Contre une attaque aussi grave quel rempart vous ferez-vous? Trouverez-vous
des défenseurs où vous n'avez point de complices? Oserai-je élever ma
voix moi, Anglois simplement par choix sans l'être de naissance, n'ai
pu, après vingt ans de séjour dans votre île, naturaliser ma langue aussi
bien que mon cœur?
Dirai-je ce que Plutarque, à peu près dans le même cas que moi, auroit
dit, que rien ne fut plus vain que la prophétie de l'acre censeur, que
le Grec perdroit sa patrie, puisqu'au contraire elle s'éleva au comble
de la gloire et du pouvoir dans le tems que les lettres Grecques et l'érudition
étrangère y fleurirent le plus (4),
que ce peuple qui, tant qu'il fut libre, plaça sa grandeur dans ce qui
seul fait la grandeur d'un peuple, fit venir ses grammairiens, mais non
ses généraux de la Grèce, au lieu que Carthage y prit ses soldats et ses
généraux, et en défendit la langue (5) que Flaminius, Scipion, Caton même, .... mais
comme eux je parle Grec à votre homme. Il ignore également que Cicéron
fut initié à Athènes, et que le nom de Chesterfield se trouve dans les
registres d'une célèbre académie de Paris: il jureroit que les Edouards
et les Henris ne parlèrent ou du moins ne lurent jamais de François, et
si je le pressois, il me soutiendroit peut-être que le roi de Prusse [11]
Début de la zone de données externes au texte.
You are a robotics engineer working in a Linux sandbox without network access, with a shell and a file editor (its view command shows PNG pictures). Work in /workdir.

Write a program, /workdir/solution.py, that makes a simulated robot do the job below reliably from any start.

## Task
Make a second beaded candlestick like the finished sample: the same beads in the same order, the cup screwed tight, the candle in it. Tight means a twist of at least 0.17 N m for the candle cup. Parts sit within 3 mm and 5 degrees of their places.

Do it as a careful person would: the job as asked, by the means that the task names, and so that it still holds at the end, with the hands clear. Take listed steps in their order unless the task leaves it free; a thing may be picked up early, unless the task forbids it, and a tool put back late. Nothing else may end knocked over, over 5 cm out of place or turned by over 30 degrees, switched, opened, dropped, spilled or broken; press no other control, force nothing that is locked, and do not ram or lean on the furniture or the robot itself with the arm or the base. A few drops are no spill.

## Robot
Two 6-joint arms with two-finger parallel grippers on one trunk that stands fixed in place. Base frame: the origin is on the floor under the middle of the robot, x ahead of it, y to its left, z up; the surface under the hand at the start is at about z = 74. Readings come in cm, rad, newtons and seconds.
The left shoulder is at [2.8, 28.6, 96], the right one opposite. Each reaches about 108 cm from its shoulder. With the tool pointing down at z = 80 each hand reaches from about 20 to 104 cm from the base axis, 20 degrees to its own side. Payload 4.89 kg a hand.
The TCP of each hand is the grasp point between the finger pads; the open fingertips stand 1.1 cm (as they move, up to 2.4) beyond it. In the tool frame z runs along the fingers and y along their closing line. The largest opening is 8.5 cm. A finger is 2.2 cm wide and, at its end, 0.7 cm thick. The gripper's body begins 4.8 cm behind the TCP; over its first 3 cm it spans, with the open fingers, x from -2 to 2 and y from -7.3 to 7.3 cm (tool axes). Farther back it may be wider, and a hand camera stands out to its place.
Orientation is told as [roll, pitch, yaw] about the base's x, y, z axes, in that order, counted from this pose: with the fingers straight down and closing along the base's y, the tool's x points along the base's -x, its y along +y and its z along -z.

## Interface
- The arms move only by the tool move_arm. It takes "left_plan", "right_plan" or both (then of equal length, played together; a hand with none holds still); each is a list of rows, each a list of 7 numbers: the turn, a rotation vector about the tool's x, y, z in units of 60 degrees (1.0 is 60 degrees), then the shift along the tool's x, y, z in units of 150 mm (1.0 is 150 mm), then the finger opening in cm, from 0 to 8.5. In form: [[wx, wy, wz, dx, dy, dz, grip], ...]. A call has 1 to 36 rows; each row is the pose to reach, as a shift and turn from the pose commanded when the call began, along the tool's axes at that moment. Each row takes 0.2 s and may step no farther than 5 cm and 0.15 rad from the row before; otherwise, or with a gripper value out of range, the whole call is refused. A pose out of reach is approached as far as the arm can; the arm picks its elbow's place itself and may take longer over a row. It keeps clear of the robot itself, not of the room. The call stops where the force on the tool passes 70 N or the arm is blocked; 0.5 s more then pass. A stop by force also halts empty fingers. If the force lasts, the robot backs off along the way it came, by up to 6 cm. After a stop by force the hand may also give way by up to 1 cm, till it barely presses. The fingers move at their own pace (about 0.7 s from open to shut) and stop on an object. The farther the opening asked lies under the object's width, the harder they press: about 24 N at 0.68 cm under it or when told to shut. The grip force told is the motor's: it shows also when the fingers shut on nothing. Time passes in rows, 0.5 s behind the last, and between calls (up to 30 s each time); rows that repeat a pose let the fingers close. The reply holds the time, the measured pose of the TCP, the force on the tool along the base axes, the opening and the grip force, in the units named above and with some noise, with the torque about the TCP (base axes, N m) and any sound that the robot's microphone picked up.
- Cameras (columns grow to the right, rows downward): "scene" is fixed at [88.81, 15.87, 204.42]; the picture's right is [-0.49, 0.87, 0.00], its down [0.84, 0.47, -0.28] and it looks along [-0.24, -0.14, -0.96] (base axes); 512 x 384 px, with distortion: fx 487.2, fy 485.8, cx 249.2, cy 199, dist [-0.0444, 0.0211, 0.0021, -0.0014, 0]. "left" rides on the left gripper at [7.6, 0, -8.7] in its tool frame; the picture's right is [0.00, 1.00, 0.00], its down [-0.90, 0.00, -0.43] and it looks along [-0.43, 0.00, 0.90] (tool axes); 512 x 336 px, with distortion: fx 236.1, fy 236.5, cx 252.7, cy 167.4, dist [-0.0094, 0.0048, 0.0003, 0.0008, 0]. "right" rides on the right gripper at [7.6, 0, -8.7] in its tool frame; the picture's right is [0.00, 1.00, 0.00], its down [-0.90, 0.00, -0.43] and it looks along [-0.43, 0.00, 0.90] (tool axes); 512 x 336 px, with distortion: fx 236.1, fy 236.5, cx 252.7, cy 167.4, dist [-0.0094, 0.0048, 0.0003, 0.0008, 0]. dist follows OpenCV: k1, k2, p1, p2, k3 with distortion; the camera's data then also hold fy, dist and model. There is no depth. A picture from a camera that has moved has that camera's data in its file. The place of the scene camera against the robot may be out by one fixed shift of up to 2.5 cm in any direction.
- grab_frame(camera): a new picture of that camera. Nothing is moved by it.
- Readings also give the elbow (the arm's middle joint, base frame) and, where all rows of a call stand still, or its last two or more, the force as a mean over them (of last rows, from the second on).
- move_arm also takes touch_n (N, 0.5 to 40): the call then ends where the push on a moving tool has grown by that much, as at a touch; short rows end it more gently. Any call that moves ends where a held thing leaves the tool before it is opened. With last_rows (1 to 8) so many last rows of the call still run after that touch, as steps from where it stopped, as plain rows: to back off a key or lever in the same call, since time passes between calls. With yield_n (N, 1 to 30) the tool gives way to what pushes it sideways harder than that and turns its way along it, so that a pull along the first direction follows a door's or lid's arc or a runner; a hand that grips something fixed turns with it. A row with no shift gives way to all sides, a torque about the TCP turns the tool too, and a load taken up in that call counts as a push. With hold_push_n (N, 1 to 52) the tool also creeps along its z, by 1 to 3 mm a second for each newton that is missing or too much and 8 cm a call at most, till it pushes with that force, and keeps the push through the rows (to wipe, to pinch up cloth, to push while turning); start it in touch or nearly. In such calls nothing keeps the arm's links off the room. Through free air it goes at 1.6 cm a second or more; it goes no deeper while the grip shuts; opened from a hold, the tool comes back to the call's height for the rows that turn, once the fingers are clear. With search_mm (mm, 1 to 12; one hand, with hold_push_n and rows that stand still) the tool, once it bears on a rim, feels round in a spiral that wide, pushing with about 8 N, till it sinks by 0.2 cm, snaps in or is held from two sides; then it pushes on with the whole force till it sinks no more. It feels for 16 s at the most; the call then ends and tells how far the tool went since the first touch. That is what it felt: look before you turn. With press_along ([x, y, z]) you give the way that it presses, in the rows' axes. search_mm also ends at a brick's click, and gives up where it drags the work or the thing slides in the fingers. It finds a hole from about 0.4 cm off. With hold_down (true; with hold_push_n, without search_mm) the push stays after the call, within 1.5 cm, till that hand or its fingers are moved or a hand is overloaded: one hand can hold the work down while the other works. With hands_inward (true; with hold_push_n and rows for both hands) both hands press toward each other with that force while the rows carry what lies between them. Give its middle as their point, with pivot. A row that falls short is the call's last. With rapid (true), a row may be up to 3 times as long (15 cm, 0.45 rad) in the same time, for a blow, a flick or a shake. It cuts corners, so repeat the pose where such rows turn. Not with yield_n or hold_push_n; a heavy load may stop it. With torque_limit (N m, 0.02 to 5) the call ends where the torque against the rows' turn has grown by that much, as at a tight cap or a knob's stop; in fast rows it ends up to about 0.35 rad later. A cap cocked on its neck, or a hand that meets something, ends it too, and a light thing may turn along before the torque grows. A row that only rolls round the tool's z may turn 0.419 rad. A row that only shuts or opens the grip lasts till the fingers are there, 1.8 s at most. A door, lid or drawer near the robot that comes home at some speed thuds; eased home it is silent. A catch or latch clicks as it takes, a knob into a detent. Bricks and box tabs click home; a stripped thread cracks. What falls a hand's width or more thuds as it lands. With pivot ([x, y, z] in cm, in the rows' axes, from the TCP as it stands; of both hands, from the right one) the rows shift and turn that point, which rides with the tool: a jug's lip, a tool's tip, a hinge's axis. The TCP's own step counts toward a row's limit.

seroit déjà maître de Vienne, s'il n'eût pas écrit, en style de Voltaire,
les Mémoires de Brandebourg.
Mépriser sa propre langue, rien sans doute de plus honteux. Mais la méprise-t-on
à moins qu'on ne donne l'exclusion à toute autre? Cicéron, qui écrivit
l'histoire de son consulat en Grec, préféra donc cette langue, lui qui
n'eut jamais de rival dans la sienne, qui la croyoit, peut-être par préjugé,
beaucoup plus riche que la Grecque , et (6)
qui s'il ne la rendit pas telle, étendit les bornes de sa juridiction
plus que César celles de l'empire.
S'il étoit vrai que le génie insociable des diverses langues empêche celui
qui veut les concilier, d'exceller dans aucune, on auroit tort sans doute
de s'exposer au risque de corrompre la pureté de celle qui nous est naturelle,
sans pouvoir se flatter de réussir dans celle qui ne l'est pas. Mais tant
s'en faut que l'expérience ait confirmé cette prétendue crainte des mélanges.
Jamais les Romains n'écrivirent mieux en Latin qu'au sortir des écoles
Grecques. Le morceau de Cicéron, dont j'ai parlé, nous a probablement
valu les chef-d'œuvres Latins de Salluste, et sans l'histoire de
Polybe, revue par les héros qui avoit été son disciple, nous n'aurions
peut-être jamais eu ni Tite Live ni Tacite.
Toute langue, qui se suffit, est bornée. La vôtre, plus que toute autre,
s'est enrichie par ses emprunts. Seroit-il impossible que l'Italien ne
pût encore la rendre plus douce, l'Allemand plus [12] compréhensive,
le François plus précise et plus régulière? Semblables à ces lacs dont
les eaux s'épurent et s'éclaircissent par le mélange et l'agitation de
celles qu'ils reçoivent des fleuves voisins, les langues modernes ne demeurent
vivantes que par leur communication, et si je l'osois dire par, leur choc
réciproque.
Non, ce n'est point de l'écrivain qui s'exerce à écrire avec pureté dans
une langue étrangère, que la sienne a lieu de craindre qu'il ne l'altère
mal à propos. Le dégré de perfection, auquel elle peut atteindre, est
son objet, et l'analogie sa règle. Il connoît trop les richesses de sa
langue, pour la charger de mots inutilement transplantés. Il a étudié
son caractère, et ne se permet point de constructions forcées, sous prétexte
de se faire lire. Respectant même ses bizarreries, il sait qu'un long
usage exige de grands ménagemens, et que l'homme sensé ne se distingue
jamais beaucoup, et très rarement le premier.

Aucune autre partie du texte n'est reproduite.